Did you know that global warming is endangering the most popular kitchen spice of them all? What would cookies and cakes be like with no vanilla? Personally, I don’t want to find out. Each year, over 60 tons of vanilla are sold globally, mostly in the United States. Vanilla comes from the vanilla bean, the fruit of the orchid Vanilla planifolia. While a native of Mexico, most of the world's commercial vanilla is grown in Madagascar, where the flowers must be hand-pollinated, since no native pollinators live on this island east of Africa.

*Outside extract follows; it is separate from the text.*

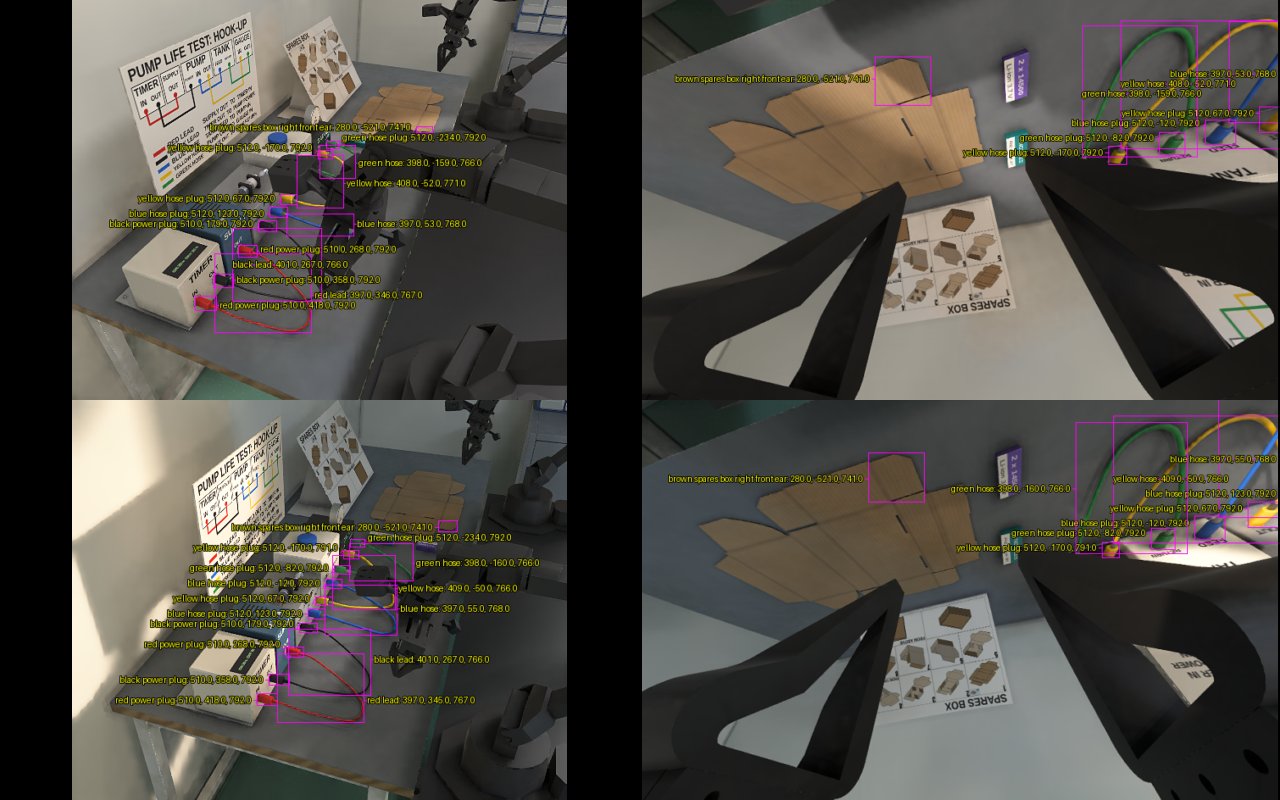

It takes 300 hand pollinated orchid blossoms to get one pound of dried vanilla beans. But due to climate change, the island of Madagascar as well as Mexico, has been seeing more—and more intense—weather. Hurricanes, or cyclones in some parts of the world, are intensifying. And the last two decades have been filled with cyclones and tropical storms damaging farms and production. 2024 was particularly detrimental. Torrential rain and high winds flooded fields and stripped many vanilla pods from their vines in Madagascar’s key vanilla-growing regions.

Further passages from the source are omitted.